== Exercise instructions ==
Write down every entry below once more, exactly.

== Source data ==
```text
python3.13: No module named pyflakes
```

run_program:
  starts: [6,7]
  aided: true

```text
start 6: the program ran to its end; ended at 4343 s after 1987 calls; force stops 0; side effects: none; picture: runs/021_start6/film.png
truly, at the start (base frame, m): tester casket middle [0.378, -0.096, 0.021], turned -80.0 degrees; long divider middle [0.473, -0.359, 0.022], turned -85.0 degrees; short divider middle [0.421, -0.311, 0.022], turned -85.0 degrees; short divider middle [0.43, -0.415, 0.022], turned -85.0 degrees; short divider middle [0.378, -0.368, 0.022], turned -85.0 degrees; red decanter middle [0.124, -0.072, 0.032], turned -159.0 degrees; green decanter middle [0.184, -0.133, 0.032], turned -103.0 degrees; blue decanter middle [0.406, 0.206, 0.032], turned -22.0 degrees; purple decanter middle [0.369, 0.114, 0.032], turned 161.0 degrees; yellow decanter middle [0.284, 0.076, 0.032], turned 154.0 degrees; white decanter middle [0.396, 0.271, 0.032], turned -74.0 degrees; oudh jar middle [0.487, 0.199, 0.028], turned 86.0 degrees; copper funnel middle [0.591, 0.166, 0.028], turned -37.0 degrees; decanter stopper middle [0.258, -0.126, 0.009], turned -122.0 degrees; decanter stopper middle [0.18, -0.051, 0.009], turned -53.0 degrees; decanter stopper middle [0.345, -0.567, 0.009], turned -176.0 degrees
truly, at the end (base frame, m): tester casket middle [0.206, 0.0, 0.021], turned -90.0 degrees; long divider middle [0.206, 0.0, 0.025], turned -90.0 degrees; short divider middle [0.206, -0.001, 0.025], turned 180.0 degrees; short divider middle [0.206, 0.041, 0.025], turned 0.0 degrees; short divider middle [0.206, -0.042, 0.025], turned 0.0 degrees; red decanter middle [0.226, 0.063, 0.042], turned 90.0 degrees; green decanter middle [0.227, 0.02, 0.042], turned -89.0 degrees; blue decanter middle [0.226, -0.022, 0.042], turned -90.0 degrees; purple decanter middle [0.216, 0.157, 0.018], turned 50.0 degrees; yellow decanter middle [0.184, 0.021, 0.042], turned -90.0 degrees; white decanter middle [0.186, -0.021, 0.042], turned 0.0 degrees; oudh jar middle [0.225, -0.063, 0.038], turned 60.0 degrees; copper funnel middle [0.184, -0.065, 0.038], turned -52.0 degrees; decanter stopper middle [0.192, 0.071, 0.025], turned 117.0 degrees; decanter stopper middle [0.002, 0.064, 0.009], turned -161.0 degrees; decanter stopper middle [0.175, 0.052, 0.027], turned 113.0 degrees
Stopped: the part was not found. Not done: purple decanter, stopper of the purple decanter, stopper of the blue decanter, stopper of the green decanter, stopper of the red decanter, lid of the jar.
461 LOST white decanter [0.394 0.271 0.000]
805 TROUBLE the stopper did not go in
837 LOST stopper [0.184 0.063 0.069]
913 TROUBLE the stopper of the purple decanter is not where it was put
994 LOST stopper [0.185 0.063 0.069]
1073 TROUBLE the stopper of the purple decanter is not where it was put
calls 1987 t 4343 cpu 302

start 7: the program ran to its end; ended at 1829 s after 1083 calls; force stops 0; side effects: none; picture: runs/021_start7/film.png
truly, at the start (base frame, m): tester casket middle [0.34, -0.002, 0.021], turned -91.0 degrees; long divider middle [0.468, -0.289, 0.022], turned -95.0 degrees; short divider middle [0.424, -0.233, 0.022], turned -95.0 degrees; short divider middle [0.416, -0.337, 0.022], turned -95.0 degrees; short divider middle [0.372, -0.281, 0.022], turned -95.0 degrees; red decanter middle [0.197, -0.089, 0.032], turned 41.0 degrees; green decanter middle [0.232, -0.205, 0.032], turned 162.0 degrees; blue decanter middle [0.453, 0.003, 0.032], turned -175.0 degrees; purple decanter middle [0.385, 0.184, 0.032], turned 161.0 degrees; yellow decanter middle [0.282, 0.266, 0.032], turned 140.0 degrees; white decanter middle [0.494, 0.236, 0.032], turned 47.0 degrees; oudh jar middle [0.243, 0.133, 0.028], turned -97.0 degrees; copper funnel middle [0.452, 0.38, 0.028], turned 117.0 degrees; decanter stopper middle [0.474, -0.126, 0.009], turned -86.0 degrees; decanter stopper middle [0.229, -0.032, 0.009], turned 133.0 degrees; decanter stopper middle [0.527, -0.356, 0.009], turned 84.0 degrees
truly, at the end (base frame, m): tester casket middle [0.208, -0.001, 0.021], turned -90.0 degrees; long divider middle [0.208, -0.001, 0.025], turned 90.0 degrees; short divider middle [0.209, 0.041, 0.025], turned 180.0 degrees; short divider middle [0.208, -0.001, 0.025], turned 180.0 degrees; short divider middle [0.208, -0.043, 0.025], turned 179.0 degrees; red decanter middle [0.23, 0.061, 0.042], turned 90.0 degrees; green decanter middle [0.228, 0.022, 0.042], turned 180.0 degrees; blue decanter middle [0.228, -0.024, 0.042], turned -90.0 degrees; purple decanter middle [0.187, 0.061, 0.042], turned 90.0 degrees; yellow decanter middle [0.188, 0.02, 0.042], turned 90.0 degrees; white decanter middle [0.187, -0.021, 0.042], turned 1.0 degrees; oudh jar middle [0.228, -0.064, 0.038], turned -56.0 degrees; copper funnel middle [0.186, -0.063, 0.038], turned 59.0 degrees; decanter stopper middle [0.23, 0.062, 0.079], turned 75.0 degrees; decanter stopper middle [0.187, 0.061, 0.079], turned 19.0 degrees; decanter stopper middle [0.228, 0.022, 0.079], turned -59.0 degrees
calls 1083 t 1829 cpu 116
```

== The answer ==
```text
python3.13: No module named pyflakes
```

run_program:
  starts: [6,7]
  aided: true

```text
start 6: the program ran to its end; ended at 4343 s after 1987 calls; force stops 0; side effects: none; picture: runs/021_start6/film.png
truly, at the start (base frame, m): tester casket middle [0.378, -0.096, 0.021], turned -80.0 degrees; long divider middle [0.473, -0.359, 0.022], turned -85.0 degrees; short divider middle [0.421, -0.311, 0.022], turned -85.0 degrees; short divider middle [0.43, -0.415, 0.022], turned -85.0 degrees; short divider middle [0.378, -0.368, 0.022], turned -85.0 degrees; red decanter middle [0.124, -0.072, 0.032], turned -159.0 degrees; green decanter middle [0.184, -0.133, 0.032], turned -103.0 degrees; blue decanter middle [0.406, 0.206, 0.032], turned -22.0 degrees; purple decanter middle [0.369, 0.114, 0.032], turned 161.0 degrees; yellow decanter middle [0.284, 0.076, 0.032], turned 154.0 degrees; white decanter middle [0.396, 0.271, 0.032], turned -74.0 degrees; oudh jar middle [0.487, 0.199, 0.028], turned 86.0 degrees; copper funnel middle [0.591, 0.166, 0.028], turned -37.0 degrees; decanter stopper middle [0.258, -0.126, 0.009], turned -122.0 degrees; decanter stopper middle [0.18, -0.051, 0.009], turned -53.0 degrees; decanter stopper middle [0.345, -0.567, 0.009], turned -176.0 degrees
truly, at the end (base frame, m): tester casket middle [0.206, 0.0, 0.021], turned -90.0 degrees; long divider middle [0.206, 0.0, 0.025], turned -90.0 degrees; short divider middle [0.206, -0.001, 0.025], turned 180.0 degrees; short divider middle [0.206, 0.041, 0.025], turned 0.0 degrees; short divider middle [0.206, -0.042, 0.025], turned 0.0 degrees; red decanter middle [0.226, 0.063, 0.042], turned 90.0 degrees; green decanter middle [0.227, 0.02, 0.042], turned -89.0 degrees; blue decanter middle [0.226, -0.022, 0.042], turned -90.0 degrees; purple decanter middle [0.216, 0.157, 0.018], turned 50.0 degrees; yellow decanter middle [0.184, 0.021, 0.042], turned -90.0 degrees; white decanter middle [0.186, -0.021, 0.042], turned 0.0 degrees; oudh jar middle [0.225, -0.063, 0.038], turned 60.0 degrees; copper funnel middle [0.184, -0.065, 0.038], turned -52.0 degrees; decanter stopper middle [0.192, 0.071, 0.025], turned 117.0 degrees; decanter stopper middle [0.002, 0.064, 0.009], turned -161.0 degrees; decanter stopper middle [0.175, 0.052, 0.027], turned 113.0 degrees
Stopped: the part was not found. Not done: purple decanter, stopper of the purple decanter, stopper of the blue decanter, stopper of the green decanter, stopper of the red decanter, lid of the jar.
461 LOST white decanter [0.394 0.271 0.000]
805 TROUBLE the stopper did not go in
837 LOST stopper [0.184 0.063 0.069]
913 TROUBLE the stopper of the purple decanter is not where it was put
994 LOST stopper [0.185 0.063 0.069]
1073 TROUBLE the stopper of the purple decanter is not where it was put
calls 1987 t 4343 cpu 302

start 7: the program ran to its end; ended at 1829 s after 1083 calls; force stops 0; side effects: none; picture: runs/021_start7/film.png
truly, at the start (base frame, m): tester casket middle [0.34, -0.002, 0.021], turned -91.0 degrees; long divider middle [0.468, -0.289, 0.022], turned -95.0 degrees; short divider middle [0.424, -0.233, 0.022], turned -95.0 degrees; short divider middle [0.416, -0.337, 0.022], turned -95.0 degrees; short divider middle [0.372, -0.281, 0.022], turned -95.0 degrees; red decanter middle [0.197, -0.089, 0.032], turned 41.0 degrees; green decanter middle [0.232, -0.205, 0.032], turned 162.0 degrees; blue decanter middle [0.453, 0.003, 0.032], turned -175.0 degrees; purple decanter middle [0.385, 0.184, 0.032], turned 161.0 degrees; yellow decanter middle [0.282, 0.266, 0.032], turned 140.0 degrees; white decanter middle [0.494, 0.236, 0.032], turned 47.0 degrees; oudh jar middle [0.243, 0.133, 0.028], turned -97.0 degrees; copper funnel middle [0.452, 0.38, 0.028], turned 117.0 degrees; decanter stopper middle [0.474, -0.126, 0.009], turned -86.0 degrees; decanter stopper middle [0.229, -0.032, 0.009], turned 133.0 degrees; decanter stopper middle [0.527, -0.356, 0.009], turned 84.0 degrees
truly, at the end (base frame, m): tester casket middle [0.208, -0.001, 0.021], turned -90.0 degrees; long divider middle [0.208, -0.001, 0.025], turned 90.0 degrees; short divider middle [0.209, 0.041, 0.025], turned 180.0 degrees; short divider middle [0.208, -0.001, 0.025], turned 180.0 degrees; short divider middle [0.208, -0.043, 0.025], turned 179.0 degrees; red decanter middle [0.23, 0.061, 0.042], turned 90.0 degrees; green decanter middle [0.228, 0.022, 0.042], turned 180.0 degrees; blue decanter middle [0.228, -0.024, 0.042], turned -90.0 degrees; purple decanter middle [0.187, 0.061, 0.042], turned 90.0 degrees; yellow decanter middle [0.188, 0.02, 0.042], turned 90.0 degrees; white decanter middle [0.187, -0.021, 0.042], turned 1.0 degrees; oudh jar middle [0.228, -0.064, 0.038], turned -56.0 degrees; copper funnel middle [0.186, -0.063, 0.038], turned 59.0 degrees; decanter stopper middle [0.23, 0.062, 0.079], turned 75.0 degrees; decanter stopper middle [0.187, 0.061, 0.079], turned 19.0 degrees; decanter stopper middle [0.228, 0.022, 0.079], turned -59.0 degrees
calls 1083 t 1829 cpu 116
```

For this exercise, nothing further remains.